The Rochdale Society of Equitable Pioneers. The Shore Porters Society. Fenwick Weavers’ Society. These and other 19th-century proto-cooperatives were the forerunners of today’s credit union (CU) community. Early innovators managed cooperatives using the same founding principle that CUs use today: members-first finance in place of indifferent, legacy-style banking.
Though the sector is considered healthy and well-managed, credit unions and the CUSOs (credit union service organizations) that support them with tailored offerings face upheavals in the next couple of years. The PYMNTS December 2019 Credit Union Tracker looks at the changing topography of the CU space, as digital transformation challenges the “all for one, one for all” mentality that has undergirded their business model since the 1800s.
A Small Change It’s Not
Strong balance sheets in key areas like credit card debt ($64.4 billion), car loans ($382.9 billion) and mortgages find most credit unions on solid footing as 2020 begins. But change is in the air, and it’s the intoxicating scent of digital transformation. Specifically, the metamorphic impact of mobile open banking and instant payments has been the first real test of the trust bond that holds CUs together. With the possible exception of FinTechs that stand to gain from customer defections and perhaps some legacy banking competitors, no one is rooting against the CUs. Even so, they have decisions to make — and quickly, too.
That help is forthcoming, as in the case of the Central Bank of Ireland, which is changing regulations to favor more CU lending with higher limits. There is a sense, however, that CUs themselves bear responsibility for falling behind the digital banking trends that first took hold with consumers. FIs are not accustomed to customers telling them which products to offer, but in the mobile instant payments world driven by millennials and Gen Zers, that’s the deal — take it or leave it.
Digital Unison
The National Credit Union Administration (NCUA) trade group reported that net income for credit unions fell by 1.1 percent in Q3 2019, which is a concern for the entire sector. Continued downward pressure on interest rates explains much of the drop, and net interest (CUs’ primary income source) was also off for the quarter. There are encouraging signs, too, such as fee income rising more than 7 percent year over year (2018-19) and robust loan originations.

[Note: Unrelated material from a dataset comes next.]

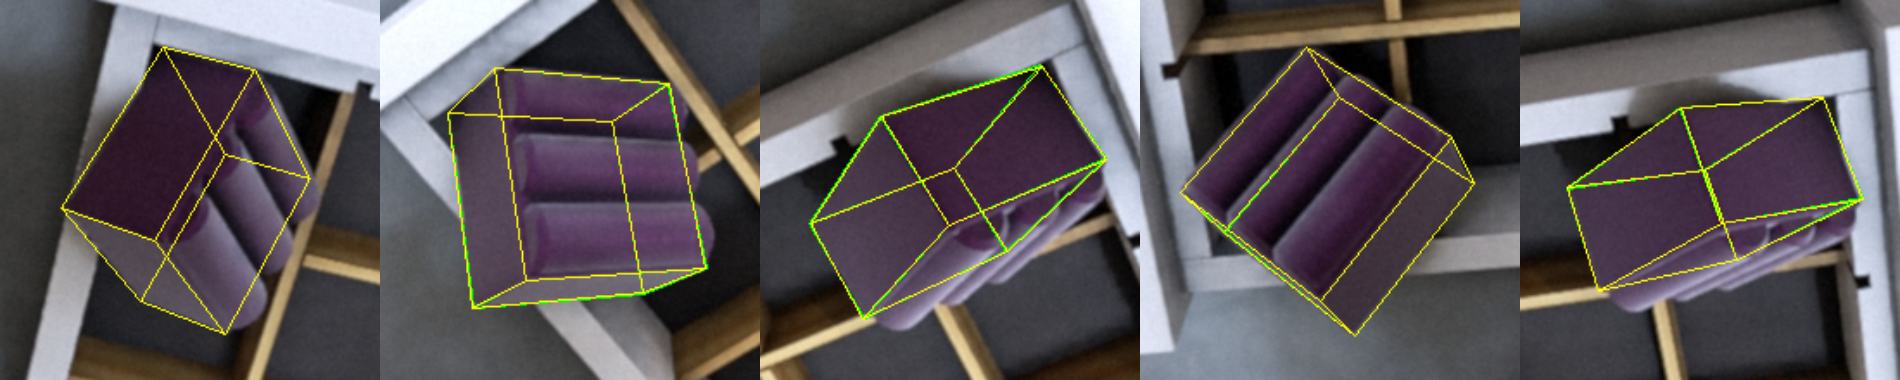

While their traditional services remain viable and profitable, the real action for CUs going forward is in digital. Any doubt about this was erased when the credit union service organization PSCU recently announced an overall $100 million investment in solutions and services, $35 million of which has been earmarked for Lumin Digital, the company’s digital banking platform, over the next three years. PSCU says it will focus on developing a new, customer-centric payments platform with a greatly improved CX. Machine learning and artificial intelligence (AI) have a place in the plan, too.
Improvements happening across the CU and CUSO spectrum indicate that they’ve gotten the message about digital banking, and they’re on it. But credit unions must remember that trust is their cornerstone. Card account security, fraud and seamless digital experiences — daunting tasks facing all FIs — are especially urgent for CUs and their partners. Expect to see more emotional marketing from the CU base as they leverage goodwill (and digital products) in 2020.